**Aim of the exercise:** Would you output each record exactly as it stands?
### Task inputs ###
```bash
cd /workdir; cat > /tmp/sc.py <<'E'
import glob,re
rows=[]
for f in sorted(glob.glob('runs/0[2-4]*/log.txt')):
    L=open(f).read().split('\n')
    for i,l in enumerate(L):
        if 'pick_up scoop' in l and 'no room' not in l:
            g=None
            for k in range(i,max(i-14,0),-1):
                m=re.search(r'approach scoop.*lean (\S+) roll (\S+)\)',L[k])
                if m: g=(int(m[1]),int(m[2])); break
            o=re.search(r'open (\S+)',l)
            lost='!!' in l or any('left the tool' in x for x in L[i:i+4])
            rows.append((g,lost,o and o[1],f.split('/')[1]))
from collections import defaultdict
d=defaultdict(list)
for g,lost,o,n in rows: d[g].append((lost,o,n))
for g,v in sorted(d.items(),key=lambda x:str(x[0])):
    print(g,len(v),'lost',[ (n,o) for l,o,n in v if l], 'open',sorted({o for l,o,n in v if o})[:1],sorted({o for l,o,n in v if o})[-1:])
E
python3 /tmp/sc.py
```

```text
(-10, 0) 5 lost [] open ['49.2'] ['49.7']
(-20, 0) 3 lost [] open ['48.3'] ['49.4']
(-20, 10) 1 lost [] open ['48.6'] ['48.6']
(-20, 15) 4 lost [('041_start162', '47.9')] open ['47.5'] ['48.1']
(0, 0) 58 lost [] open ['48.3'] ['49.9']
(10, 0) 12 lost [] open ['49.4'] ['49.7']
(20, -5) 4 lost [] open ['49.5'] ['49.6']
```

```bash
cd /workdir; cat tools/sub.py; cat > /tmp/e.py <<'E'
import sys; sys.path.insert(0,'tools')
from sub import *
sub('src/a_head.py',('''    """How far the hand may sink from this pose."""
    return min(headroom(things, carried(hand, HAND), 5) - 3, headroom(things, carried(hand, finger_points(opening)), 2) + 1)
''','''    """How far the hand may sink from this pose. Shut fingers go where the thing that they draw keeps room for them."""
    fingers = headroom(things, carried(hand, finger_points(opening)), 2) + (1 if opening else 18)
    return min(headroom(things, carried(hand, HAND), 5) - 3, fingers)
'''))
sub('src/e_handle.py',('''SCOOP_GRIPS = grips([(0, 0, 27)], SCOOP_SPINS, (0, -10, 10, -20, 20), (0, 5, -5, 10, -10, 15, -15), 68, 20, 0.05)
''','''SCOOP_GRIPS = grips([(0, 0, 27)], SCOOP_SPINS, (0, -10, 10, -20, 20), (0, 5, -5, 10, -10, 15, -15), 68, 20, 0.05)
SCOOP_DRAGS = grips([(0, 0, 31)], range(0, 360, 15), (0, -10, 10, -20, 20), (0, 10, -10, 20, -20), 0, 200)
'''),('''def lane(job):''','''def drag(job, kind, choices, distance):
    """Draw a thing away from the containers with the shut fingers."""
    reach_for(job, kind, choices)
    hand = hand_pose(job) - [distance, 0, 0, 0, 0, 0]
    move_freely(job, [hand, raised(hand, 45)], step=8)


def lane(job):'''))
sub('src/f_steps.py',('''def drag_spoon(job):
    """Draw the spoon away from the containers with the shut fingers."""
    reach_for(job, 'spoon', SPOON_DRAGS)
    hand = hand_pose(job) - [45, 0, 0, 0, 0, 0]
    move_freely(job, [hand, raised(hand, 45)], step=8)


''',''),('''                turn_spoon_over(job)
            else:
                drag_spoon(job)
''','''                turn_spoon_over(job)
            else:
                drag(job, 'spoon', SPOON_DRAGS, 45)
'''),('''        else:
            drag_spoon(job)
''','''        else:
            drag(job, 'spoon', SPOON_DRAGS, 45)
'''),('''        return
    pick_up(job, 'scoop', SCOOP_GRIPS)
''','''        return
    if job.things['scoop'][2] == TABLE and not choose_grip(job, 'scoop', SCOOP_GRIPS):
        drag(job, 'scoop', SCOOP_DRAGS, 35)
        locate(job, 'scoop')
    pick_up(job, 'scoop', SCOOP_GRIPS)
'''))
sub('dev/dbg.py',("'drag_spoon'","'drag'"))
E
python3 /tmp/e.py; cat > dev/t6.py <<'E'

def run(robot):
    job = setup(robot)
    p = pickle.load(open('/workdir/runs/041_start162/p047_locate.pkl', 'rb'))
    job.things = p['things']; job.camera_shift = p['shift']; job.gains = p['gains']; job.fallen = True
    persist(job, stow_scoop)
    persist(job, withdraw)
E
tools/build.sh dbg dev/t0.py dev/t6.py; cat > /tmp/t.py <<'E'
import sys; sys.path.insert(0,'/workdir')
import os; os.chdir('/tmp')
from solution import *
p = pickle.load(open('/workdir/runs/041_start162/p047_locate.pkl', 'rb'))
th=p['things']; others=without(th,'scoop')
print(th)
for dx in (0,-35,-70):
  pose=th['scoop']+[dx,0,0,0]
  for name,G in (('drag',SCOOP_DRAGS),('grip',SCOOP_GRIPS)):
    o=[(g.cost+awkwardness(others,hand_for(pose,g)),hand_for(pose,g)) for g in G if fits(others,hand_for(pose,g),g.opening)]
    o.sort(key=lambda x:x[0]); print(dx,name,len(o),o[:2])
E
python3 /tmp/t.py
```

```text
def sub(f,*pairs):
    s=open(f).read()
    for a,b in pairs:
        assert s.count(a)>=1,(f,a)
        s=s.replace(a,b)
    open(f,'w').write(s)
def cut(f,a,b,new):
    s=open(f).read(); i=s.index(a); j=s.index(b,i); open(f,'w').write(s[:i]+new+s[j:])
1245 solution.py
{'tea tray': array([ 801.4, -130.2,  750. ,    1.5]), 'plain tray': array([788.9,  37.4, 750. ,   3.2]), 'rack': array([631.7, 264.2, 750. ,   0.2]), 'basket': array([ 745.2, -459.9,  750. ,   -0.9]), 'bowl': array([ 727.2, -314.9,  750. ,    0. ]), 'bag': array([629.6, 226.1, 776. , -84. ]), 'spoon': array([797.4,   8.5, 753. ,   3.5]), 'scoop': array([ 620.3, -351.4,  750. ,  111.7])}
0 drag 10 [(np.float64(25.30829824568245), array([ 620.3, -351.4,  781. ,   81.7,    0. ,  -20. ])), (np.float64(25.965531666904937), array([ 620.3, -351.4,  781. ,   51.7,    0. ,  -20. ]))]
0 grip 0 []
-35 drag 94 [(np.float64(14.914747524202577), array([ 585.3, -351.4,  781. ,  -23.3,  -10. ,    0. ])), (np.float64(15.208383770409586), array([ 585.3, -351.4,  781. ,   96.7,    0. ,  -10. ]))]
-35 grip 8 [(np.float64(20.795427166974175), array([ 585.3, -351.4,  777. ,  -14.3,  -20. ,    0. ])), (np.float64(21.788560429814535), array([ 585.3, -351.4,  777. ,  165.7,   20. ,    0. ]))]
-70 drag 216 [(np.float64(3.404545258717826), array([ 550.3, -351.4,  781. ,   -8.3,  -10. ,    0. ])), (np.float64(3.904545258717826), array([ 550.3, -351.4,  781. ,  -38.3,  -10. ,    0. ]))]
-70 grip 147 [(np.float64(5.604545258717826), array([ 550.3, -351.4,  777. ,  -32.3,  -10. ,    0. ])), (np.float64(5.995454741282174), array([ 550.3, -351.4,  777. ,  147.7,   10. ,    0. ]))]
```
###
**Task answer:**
```bash
cd /workdir; cat > /tmp/sc.py <<'E'
import glob,re
rows=[]
for f in sorted(glob.glob('runs/0[2-4]*/log.txt')):
    L=open(f).read().split('\n')
    for i,l in enumerate(L):
        if 'pick_up scoop' in l and 'no room' not in l:
            g=None
            for k in range(i,max(i-14,0),-1):
                m=re.search(r'approach scoop.*lean (\S+) roll (\S+)\)',L[k])
                if m: g=(int(m[1]),int(m[2])); break
            o=re.search(r'open (\S+)',l)
            lost='!!' in l or any('left the tool' in x for x in L[i:i+4])
            rows.append((g,lost,o and o[1],f.split('/')[1]))
from collections import defaultdict
d=defaultdict(list)
for g,lost,o,n in rows: d[g].append((lost,o,n))
for g,v in sorted(d.items(),key=lambda x:str(x[0])):
    print(g,len(v),'lost',[ (n,o) for l,o,n in v if l], 'open',sorted({o for l,o,n in v if o})[:1],sorted({o for l,o,n in v if o})[-1:])
E
python3 /tmp/sc.py
```

```text
(-10, 0) 5 lost [] open ['49.2'] ['49.7']
(-20, 0) 3 lost [] open ['48.3'] ['49.4']
(-20, 10) 1 lost [] open ['48.6'] ['48.6']
(-20, 15) 4 lost [('041_start162', '47.9')] open ['47.5'] ['48.1']
(0, 0) 58 lost [] open ['48.3'] ['49.9']
(10, 0) 12 lost [] open ['49.4'] ['49.7']
(20, -5) 4 lost [] open ['49.5'] ['49.6']
```

```bash
cd /workdir; cat tools/sub.py; cat > /tmp/e.py <<'E'
import sys; sys.path.insert(0,'tools')
from sub import *
sub('src/a_head.py',('''    """How far the hand may sink from this pose."""
    return min(headroom(things, carried(hand, HAND), 5) - 3, headroom(things, carried(hand, finger_points(opening)), 2) + 1)
''','''    """How far the hand may sink from this pose. Shut fingers go where the thing that they draw keeps room for them."""
    fingers = headroom(things, carried(hand, finger_points(opening)), 2) + (1 if opening else 18)
    return min(headroom(things, carried(hand, HAND), 5) - 3, fingers)
'''))
sub('src/e_handle.py',('''SCOOP_GRIPS = grips([(0, 0, 27)], SCOOP_SPINS, (0, -10, 10, -20, 20), (0, 5, -5, 10, -10, 15, -15), 68, 20, 0.05)
''','''SCOOP_GRIPS = grips([(0, 0, 27)], SCOOP_SPINS, (0, -10, 10, -20, 20), (0, 5, -5, 10, -10, 15, -15), 68, 20, 0.05)
SCOOP_DRAGS = grips([(0, 0, 31)], range(0, 360, 15), (0, -10, 10, -20, 20), (0, 10, -10, 20, -20), 0, 200)
'''),('''def lane(job):''','''def drag(job, kind, choices, distance):
    """Draw a thing away from the containers with the shut fingers."""
    reach_for(job, kind, choices)
    hand = hand_pose(job) - [distance, 0, 0, 0, 0, 0]
    move_freely(job, [hand, raised(hand, 45)], step=8)


def lane(job):'''))
sub('src/f_steps.py',('''def drag_spoon(job):
    """Draw the spoon away from the containers with the shut fingers."""
    reach_for(job, 'spoon', SPOON_DRAGS)
    hand = hand_pose(job) - [45, 0, 0, 0, 0, 0]
    move_freely(job, [hand, raised(hand, 45)], step=8)


''',''),('''                turn_spoon_over(job)
            else:
                drag_spoon(job)
''','''                turn_spoon_over(job)
            else:
                drag(job, 'spoon', SPOON_DRAGS, 45)
'''),('''        else:
            drag_spoon(job)
''','''        else:
            drag(job, 'spoon', SPOON_DRAGS, 45)
'''),('''        return
    pick_up(job, 'scoop', SCOOP_GRIPS)
''','''        return
    if job.things['scoop'][2] == TABLE and not choose_grip(job, 'scoop', SCOOP_GRIPS):
        drag(job, 'scoop', SCOOP_DRAGS, 35)
        locate(job, 'scoop')
    pick_up(job, 'scoop', SCOOP_GRIPS)
'''))
sub('dev/dbg.py',("'drag_spoon'","'drag'"))
E
python3 /tmp/e.py; cat > dev/t6.py <<'E'

def run(robot):
    job = setup(robot)
    p = pickle.load(open('/workdir/runs/041_start162/p047_locate.pkl', 'rb'))
    job.things = p['things']; job.camera_shift = p['shift']; job.gains = p['gains']; job.fallen = True
    persist(job, stow_scoop)
    persist(job, withdraw)
E
tools/build.sh dbg dev/t0.py dev/t6.py; cat > /tmp/t.py <<'E'
import sys; sys.path.insert(0,'/workdir')
import os; os.chdir('/tmp')
from solution import *
p = pickle.load(open('/workdir/runs/041_start162/p047_locate.pkl', 'rb'))
th=p['things']; others=without(th,'scoop')
print(th)
for dx in (0,-35,-70):
  pose=th['scoop']+[dx,0,0,0]
  for name,G in (('drag',SCOOP_DRAGS),('grip',SCOOP_GRIPS)):
    o=[(g.cost+awkwardness(others,hand_for(pose,g)),hand_for(pose,g)) for g in G if fits(others,hand_for(pose,g),g.opening)]
    o.sort(key=lambda x:x[0]); print(dx,name,len(o),o[:2])
E
python3 /tmp/t.py
```

```text
def sub(f,*pairs):
    s=open(f).read()
    for a,b in pairs:
        assert s.count(a)>=1,(f,a)
        s=s.replace(a,b)
    open(f,'w').write(s)
def cut(f,a,b,new):
    s=open(f).read(); i=s.index(a); j=s.index(b,i); open(f,'w').write(s[:i]+new+s[j:])
1245 solution.py
{'tea tray': array([ 801.4, -130.2,  750. ,    1.5]), 'plain tray': array([788.9,  37.4, 750. ,   3.2]), 'rack': array([631.7, 264.2, 750. ,   0.2]), 'basket': array([ 745.2, -459.9,  750. ,   -0.9]), 'bowl': array([ 727.2, -314.9,  750. ,    0. ]), 'bag': array([629.6, 226.1, 776. , -84. ]), 'spoon': array([797.4,   8.5, 753. ,   3.5]), 'scoop': array([ 620.3, -351.4,  750. ,  111.7])}
0 drag 10 [(np.float64(25.30829824568245), array([ 620.3, -351.4,  781. ,   81.7,    0. ,  -20. ])), (np.float64(25.965531666904937), array([ 620.3, -351.4,  781. ,   51.7,    0. ,  -20. ]))]
0 grip 0 []
-35 drag 94 [(np.float64(14.914747524202577), array([ 585.3, -351.4,  781. ,  -23.3,  -10. ,    0. ])), (np.float64(15.208383770409586), array([ 585.3, -351.4,  781. ,   96.7,    0. ,  -10. ]))]
-35 grip 8 [(np.float64(20.795427166974175), array([ 585.3, -351.4,  777. ,  -14.3,  -20. ,    0. ])), (np.float64(21.788560429814535), array([ 585.3, -351.4,  777. ,  165.7,   20. ,    0. ]))]
-70 drag 216 [(np.float64(3.404545258717826), array([ 550.3, -351.4,  781. ,   -8.3,  -10. ,    0. ])), (np.float64(3.904545258717826), array([ 550.3, -351.4,  781. ,  -38.3,  -10. ,    0. ]))]
-70 grip 147 [(np.float64(5.604545258717826), array([ 550.3, -351.4,  777. ,  -32.3,  -10. ,    0. ])), (np.float64(5.995454741282174), array([ 550.3, -351.4,  777. ,  147.7,   10. ,    0. ]))]
```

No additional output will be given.